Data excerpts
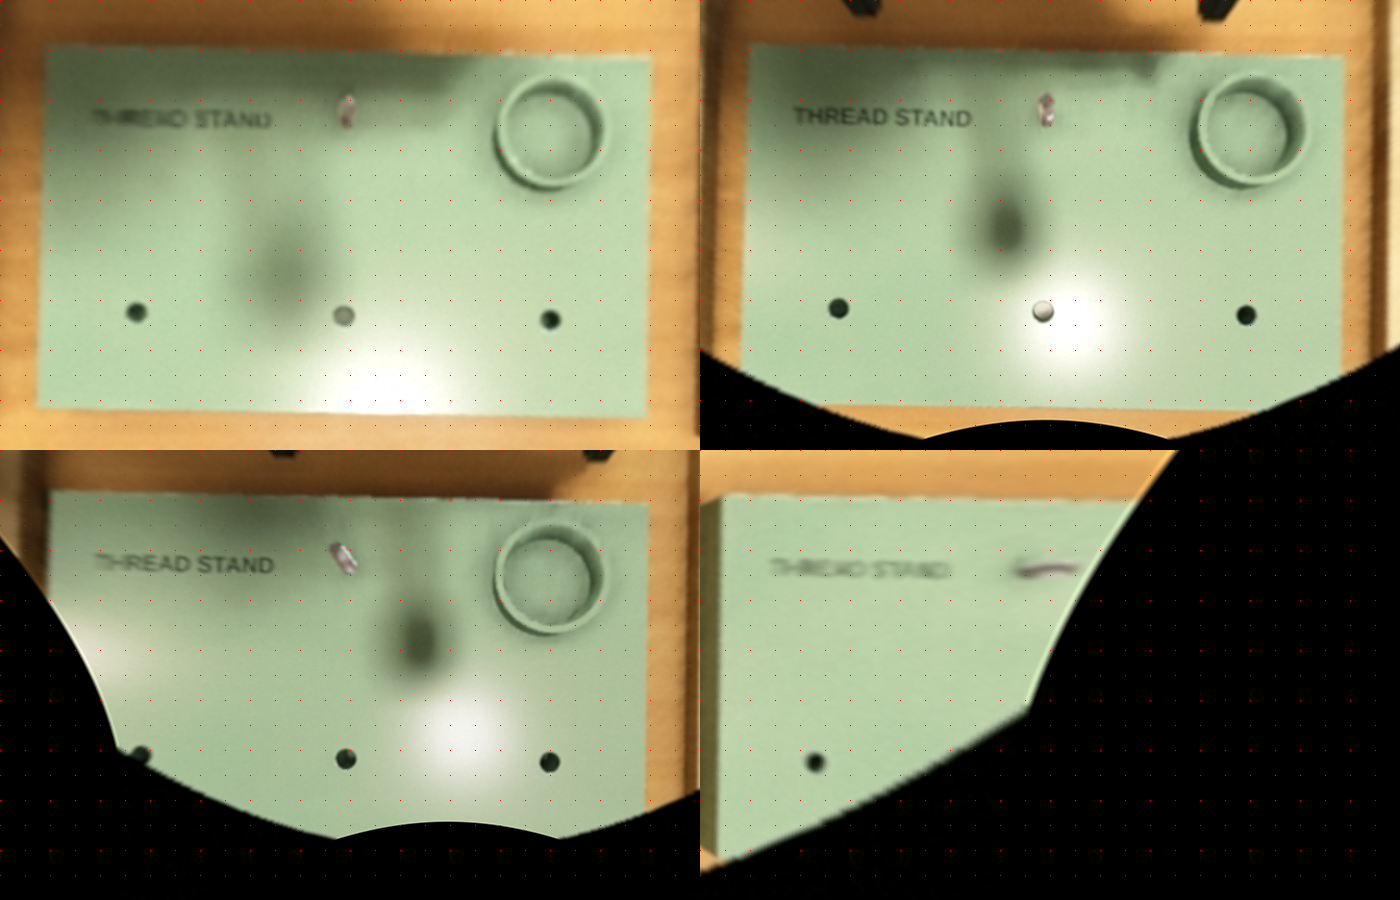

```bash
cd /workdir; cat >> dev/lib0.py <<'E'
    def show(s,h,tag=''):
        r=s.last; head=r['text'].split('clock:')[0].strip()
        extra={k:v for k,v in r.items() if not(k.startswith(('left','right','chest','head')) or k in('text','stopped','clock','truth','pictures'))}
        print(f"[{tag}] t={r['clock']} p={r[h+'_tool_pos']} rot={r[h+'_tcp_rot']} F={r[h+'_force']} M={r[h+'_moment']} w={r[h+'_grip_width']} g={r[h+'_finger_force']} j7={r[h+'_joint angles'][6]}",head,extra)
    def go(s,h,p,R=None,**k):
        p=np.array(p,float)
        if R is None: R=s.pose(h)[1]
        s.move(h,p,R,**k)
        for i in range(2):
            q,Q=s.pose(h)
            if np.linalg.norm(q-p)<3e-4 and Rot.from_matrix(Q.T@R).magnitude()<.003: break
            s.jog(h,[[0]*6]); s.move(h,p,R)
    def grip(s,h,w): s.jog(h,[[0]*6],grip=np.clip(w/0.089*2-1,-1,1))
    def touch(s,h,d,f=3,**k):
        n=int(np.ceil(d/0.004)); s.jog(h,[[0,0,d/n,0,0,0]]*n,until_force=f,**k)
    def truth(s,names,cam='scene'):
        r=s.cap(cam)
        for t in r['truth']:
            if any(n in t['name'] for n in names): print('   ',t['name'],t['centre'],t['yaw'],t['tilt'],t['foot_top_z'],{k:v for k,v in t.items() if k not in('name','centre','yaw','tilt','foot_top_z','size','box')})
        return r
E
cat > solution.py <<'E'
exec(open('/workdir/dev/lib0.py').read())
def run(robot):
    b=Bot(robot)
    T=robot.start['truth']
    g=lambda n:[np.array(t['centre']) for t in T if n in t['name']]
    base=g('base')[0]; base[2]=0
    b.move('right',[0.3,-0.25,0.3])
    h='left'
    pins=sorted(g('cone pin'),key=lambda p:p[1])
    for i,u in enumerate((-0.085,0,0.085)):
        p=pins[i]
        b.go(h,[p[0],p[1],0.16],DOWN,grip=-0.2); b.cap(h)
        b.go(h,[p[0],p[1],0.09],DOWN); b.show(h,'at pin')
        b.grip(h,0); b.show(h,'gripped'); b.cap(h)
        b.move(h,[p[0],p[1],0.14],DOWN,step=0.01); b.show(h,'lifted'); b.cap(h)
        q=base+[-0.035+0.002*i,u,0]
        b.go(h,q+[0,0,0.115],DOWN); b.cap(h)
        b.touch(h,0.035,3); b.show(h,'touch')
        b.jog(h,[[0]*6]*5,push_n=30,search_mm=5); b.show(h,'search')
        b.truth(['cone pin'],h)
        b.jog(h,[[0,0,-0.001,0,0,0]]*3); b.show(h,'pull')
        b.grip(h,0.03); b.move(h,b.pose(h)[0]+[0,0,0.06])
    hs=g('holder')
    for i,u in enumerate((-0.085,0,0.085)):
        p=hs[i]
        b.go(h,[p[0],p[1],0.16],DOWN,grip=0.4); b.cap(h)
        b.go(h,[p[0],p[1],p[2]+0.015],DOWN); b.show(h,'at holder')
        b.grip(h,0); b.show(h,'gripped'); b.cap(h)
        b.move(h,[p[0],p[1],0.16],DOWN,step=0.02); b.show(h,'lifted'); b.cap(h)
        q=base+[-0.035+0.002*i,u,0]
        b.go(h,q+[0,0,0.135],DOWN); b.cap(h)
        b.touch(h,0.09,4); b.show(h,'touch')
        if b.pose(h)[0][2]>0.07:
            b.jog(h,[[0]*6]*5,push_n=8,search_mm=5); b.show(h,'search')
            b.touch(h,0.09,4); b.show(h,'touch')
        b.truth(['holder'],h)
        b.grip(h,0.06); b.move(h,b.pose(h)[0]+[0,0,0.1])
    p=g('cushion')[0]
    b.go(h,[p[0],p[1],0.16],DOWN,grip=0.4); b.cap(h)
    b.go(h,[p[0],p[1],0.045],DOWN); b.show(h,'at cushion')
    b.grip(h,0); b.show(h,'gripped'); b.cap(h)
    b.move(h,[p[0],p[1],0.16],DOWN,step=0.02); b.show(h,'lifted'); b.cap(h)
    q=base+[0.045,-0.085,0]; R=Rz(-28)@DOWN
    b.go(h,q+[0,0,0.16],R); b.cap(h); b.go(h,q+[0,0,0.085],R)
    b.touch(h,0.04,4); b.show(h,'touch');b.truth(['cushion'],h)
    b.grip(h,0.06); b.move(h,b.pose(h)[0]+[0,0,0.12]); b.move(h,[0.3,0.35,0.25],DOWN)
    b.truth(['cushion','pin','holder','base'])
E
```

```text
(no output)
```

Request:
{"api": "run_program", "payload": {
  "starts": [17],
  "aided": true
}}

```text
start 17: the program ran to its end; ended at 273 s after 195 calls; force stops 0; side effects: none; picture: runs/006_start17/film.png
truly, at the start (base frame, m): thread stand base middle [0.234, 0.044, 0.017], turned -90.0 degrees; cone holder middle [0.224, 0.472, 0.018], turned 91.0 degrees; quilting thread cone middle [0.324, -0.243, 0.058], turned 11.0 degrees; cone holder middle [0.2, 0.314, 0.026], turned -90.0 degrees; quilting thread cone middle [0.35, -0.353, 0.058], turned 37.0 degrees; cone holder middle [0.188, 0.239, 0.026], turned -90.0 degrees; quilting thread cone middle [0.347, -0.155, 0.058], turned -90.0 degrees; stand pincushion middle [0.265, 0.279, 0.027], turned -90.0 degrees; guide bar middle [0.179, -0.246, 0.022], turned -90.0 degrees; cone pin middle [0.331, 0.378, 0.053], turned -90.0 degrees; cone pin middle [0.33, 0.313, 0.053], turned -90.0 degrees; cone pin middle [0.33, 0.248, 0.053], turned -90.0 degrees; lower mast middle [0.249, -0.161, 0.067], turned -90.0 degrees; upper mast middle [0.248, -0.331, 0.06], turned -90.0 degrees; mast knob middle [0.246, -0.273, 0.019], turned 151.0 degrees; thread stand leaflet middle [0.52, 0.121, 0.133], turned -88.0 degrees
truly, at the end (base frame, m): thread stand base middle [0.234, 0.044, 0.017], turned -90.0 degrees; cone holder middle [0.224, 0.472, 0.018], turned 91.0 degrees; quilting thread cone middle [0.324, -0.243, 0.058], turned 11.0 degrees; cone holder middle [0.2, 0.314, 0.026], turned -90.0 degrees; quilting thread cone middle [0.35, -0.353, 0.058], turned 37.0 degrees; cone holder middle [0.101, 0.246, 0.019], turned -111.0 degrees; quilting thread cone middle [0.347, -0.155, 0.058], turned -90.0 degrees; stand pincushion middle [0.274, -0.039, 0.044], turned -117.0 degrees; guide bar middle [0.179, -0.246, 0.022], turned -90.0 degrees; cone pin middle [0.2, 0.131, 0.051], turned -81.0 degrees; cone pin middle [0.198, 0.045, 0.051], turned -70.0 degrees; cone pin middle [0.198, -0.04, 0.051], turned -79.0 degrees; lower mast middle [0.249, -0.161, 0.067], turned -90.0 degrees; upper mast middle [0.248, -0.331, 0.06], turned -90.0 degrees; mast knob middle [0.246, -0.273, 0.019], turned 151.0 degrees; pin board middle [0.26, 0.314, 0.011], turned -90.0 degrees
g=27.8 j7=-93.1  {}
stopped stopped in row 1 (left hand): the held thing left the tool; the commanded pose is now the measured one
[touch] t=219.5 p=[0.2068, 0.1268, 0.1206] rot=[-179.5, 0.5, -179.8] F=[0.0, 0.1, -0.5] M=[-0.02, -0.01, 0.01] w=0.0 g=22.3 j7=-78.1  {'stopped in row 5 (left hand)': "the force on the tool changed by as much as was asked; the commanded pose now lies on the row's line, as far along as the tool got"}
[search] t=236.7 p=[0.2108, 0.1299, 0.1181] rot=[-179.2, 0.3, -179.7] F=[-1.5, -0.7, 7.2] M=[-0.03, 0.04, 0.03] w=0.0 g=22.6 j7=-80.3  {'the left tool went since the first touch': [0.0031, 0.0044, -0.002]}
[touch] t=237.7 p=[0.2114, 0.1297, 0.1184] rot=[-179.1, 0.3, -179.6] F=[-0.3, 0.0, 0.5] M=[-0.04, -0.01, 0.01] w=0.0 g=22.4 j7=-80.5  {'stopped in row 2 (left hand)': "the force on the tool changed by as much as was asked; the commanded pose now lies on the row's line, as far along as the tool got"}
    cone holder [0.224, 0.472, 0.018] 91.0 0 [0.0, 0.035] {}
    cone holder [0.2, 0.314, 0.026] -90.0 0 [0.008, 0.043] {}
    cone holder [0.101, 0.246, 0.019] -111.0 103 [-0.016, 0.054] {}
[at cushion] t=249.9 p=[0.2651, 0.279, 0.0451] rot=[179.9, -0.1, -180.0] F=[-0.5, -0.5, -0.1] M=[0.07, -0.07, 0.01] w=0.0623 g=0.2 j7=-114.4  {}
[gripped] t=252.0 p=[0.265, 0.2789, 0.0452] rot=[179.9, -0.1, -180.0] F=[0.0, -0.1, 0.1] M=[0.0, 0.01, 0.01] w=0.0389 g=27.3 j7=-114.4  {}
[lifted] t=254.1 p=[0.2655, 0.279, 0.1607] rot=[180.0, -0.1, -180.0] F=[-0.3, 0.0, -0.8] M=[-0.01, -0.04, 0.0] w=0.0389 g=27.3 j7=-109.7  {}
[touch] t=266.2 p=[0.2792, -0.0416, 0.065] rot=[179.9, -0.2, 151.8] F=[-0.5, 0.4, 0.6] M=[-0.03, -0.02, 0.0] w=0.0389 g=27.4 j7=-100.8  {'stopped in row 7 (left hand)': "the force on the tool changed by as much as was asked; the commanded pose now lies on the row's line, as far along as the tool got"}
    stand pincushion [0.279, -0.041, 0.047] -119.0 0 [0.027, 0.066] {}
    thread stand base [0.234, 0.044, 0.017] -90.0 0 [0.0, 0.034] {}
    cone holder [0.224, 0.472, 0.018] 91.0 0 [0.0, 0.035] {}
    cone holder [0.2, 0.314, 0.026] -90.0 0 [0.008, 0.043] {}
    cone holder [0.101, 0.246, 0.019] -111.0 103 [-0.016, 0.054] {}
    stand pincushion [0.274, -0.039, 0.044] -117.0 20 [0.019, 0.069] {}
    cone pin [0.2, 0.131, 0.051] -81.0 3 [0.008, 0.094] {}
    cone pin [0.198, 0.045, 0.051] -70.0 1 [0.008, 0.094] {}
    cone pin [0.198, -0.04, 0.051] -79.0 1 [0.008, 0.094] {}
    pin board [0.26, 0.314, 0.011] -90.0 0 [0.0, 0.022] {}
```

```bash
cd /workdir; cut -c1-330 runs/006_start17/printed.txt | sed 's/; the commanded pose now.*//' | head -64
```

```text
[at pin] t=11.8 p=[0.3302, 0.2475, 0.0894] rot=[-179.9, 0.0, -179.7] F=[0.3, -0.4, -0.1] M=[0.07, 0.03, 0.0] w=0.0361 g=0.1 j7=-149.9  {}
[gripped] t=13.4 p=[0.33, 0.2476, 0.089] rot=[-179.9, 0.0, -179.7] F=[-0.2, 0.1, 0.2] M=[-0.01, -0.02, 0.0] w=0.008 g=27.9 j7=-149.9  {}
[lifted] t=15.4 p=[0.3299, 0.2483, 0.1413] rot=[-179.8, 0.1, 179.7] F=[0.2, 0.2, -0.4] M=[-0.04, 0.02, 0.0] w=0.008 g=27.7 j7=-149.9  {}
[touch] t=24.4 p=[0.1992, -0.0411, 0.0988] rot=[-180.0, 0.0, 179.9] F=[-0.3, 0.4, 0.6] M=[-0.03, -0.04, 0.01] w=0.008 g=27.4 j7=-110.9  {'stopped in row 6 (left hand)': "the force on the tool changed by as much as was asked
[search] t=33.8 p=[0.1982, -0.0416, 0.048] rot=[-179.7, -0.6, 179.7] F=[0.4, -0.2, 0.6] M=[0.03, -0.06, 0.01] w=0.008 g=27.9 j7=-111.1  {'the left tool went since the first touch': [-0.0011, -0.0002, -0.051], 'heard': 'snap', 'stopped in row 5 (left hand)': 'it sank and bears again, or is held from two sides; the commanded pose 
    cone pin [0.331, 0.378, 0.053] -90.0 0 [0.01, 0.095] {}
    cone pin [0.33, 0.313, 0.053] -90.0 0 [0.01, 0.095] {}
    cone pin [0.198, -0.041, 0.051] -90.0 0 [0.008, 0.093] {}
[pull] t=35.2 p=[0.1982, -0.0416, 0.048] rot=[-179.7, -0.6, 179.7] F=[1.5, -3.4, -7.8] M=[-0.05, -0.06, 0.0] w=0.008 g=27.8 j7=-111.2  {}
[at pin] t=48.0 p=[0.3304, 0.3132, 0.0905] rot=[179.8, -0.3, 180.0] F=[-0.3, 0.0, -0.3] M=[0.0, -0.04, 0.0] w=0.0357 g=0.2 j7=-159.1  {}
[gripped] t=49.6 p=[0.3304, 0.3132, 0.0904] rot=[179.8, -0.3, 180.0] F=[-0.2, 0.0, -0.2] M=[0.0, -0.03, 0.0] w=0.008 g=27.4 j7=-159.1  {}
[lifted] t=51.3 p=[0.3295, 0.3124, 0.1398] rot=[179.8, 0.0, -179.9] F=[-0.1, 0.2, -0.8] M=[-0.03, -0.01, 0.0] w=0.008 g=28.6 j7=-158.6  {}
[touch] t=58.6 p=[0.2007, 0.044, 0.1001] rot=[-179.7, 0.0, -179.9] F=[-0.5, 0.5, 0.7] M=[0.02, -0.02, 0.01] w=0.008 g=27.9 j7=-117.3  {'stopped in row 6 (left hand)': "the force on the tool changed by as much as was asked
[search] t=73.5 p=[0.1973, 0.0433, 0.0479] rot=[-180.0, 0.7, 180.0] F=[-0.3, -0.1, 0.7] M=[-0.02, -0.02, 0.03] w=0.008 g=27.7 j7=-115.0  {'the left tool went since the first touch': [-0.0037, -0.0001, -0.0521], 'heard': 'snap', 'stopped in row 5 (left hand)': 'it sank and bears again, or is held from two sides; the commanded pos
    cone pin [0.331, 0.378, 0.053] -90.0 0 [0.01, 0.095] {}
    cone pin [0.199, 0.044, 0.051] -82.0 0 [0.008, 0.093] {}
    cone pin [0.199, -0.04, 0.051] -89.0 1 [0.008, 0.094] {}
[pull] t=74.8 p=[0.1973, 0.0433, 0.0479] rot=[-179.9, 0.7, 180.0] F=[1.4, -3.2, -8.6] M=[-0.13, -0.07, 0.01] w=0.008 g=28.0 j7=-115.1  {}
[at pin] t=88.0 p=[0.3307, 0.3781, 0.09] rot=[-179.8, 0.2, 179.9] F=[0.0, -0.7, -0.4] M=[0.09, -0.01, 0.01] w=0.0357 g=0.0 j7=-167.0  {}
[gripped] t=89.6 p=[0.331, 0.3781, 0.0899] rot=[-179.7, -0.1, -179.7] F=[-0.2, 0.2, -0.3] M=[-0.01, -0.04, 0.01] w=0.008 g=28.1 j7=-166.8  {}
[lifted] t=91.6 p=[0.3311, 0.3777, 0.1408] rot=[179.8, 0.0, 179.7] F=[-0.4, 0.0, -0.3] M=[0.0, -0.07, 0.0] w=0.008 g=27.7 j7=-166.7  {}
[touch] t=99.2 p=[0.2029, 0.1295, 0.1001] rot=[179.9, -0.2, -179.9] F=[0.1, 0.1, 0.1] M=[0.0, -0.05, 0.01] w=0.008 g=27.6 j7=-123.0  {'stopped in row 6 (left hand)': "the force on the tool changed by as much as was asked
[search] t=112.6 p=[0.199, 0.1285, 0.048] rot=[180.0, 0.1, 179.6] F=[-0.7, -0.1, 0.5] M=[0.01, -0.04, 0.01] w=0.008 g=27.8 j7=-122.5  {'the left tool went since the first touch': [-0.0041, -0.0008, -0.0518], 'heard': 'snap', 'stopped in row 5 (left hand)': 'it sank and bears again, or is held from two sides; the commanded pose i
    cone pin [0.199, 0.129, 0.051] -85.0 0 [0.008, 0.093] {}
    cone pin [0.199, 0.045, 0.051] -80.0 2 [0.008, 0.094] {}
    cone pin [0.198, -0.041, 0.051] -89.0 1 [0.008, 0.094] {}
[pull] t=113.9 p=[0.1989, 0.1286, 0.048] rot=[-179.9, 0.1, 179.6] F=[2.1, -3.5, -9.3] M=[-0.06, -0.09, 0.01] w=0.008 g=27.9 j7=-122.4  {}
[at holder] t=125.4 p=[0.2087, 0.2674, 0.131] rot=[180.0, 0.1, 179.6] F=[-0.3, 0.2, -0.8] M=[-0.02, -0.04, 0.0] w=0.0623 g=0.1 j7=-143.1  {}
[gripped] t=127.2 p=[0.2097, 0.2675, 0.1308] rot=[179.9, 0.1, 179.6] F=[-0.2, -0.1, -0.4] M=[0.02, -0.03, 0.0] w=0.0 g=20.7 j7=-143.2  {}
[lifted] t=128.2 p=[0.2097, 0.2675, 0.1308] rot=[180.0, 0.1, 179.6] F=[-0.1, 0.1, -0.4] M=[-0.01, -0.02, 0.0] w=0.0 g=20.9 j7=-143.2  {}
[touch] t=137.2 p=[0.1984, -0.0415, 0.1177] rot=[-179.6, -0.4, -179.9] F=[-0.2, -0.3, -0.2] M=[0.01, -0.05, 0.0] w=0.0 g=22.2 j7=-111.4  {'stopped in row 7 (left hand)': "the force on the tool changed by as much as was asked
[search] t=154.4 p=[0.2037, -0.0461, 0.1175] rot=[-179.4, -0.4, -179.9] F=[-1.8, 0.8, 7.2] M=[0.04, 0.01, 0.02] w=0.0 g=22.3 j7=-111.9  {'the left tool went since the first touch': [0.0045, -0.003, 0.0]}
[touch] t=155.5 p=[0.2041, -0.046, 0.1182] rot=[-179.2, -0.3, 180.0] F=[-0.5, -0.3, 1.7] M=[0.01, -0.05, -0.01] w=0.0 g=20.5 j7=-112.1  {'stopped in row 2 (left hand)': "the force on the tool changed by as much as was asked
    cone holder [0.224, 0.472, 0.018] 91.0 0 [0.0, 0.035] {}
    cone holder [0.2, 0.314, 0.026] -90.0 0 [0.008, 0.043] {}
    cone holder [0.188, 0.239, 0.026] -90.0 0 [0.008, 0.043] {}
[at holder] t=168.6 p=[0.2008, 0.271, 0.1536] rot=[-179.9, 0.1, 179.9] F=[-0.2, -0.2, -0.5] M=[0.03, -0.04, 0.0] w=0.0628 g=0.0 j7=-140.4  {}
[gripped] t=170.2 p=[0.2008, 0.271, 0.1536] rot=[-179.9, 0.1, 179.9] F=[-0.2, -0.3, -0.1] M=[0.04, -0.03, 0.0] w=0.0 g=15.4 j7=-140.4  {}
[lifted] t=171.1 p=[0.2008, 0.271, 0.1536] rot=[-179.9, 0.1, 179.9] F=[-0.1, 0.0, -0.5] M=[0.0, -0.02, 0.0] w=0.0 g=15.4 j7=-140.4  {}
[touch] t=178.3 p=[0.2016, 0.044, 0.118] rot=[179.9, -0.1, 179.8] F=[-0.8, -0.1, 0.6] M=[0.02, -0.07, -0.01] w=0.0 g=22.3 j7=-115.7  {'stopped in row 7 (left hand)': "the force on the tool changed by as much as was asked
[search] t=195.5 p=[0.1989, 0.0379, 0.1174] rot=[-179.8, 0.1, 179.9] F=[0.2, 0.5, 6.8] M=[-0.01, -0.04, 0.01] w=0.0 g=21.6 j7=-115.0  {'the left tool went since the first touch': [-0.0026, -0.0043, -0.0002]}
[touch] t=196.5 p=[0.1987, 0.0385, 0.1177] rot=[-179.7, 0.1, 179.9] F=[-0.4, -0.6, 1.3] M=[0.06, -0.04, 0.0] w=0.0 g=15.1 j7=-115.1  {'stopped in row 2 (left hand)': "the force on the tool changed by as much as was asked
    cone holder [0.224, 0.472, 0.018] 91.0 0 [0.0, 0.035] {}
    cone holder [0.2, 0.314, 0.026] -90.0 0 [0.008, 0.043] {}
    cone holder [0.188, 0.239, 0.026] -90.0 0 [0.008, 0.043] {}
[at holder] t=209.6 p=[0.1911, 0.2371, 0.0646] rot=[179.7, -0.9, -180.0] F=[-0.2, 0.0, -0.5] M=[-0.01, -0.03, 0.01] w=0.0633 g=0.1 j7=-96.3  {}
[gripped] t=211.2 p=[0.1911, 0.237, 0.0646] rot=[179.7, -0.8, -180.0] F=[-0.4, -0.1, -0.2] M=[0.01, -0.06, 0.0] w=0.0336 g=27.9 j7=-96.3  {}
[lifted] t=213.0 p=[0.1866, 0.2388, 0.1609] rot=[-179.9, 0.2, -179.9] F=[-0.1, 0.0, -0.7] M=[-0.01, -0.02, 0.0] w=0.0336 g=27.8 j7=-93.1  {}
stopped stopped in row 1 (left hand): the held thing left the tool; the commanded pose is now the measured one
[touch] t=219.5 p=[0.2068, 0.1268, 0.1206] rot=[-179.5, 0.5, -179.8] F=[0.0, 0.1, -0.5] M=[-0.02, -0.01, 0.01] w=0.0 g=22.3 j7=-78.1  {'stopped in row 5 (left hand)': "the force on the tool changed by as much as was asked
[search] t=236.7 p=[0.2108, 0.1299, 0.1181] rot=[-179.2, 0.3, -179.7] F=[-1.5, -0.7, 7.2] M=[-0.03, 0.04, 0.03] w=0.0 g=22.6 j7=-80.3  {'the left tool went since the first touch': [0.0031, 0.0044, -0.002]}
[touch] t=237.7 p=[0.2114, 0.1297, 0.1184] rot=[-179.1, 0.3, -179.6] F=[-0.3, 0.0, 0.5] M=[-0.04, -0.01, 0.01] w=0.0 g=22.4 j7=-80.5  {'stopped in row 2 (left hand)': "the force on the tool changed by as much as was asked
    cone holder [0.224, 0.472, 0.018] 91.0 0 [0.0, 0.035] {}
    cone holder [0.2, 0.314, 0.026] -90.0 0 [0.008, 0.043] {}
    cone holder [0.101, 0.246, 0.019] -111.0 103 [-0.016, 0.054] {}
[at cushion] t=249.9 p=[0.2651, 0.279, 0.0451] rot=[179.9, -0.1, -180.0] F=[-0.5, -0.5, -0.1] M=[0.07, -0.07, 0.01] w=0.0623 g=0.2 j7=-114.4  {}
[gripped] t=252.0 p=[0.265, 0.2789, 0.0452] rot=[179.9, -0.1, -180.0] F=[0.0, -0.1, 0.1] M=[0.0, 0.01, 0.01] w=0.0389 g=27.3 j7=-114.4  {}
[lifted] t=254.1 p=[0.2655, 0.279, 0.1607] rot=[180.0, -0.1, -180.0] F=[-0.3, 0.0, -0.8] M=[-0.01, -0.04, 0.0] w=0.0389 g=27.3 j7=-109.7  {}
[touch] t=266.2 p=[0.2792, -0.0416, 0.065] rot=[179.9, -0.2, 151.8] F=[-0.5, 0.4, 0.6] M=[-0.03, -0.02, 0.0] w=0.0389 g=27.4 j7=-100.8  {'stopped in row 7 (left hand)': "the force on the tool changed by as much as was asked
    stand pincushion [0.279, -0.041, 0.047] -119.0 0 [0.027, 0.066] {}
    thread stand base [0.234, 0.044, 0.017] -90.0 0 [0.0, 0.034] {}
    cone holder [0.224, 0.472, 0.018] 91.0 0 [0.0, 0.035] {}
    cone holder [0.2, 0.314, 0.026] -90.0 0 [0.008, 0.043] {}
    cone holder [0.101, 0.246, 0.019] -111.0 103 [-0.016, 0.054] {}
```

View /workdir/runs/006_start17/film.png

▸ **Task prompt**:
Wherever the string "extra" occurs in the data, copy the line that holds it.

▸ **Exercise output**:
        extra={k:v for k,v in r.items() if not(k.startswith(('left','right','chest','head')) or k in('text','stopped','clock','truth','pictures'))}
        print(f"[{tag}] t={r['clock']} p={r[h+'_tool_pos']} rot={r[h+'_tcp_rot']} F={r[h+'_force']} M={r[h+'_moment']} w={r[h+'_grip_width']} g={r[h+'_finger_force']} j7={r[h+'_joint angles'][6]}",head,extra)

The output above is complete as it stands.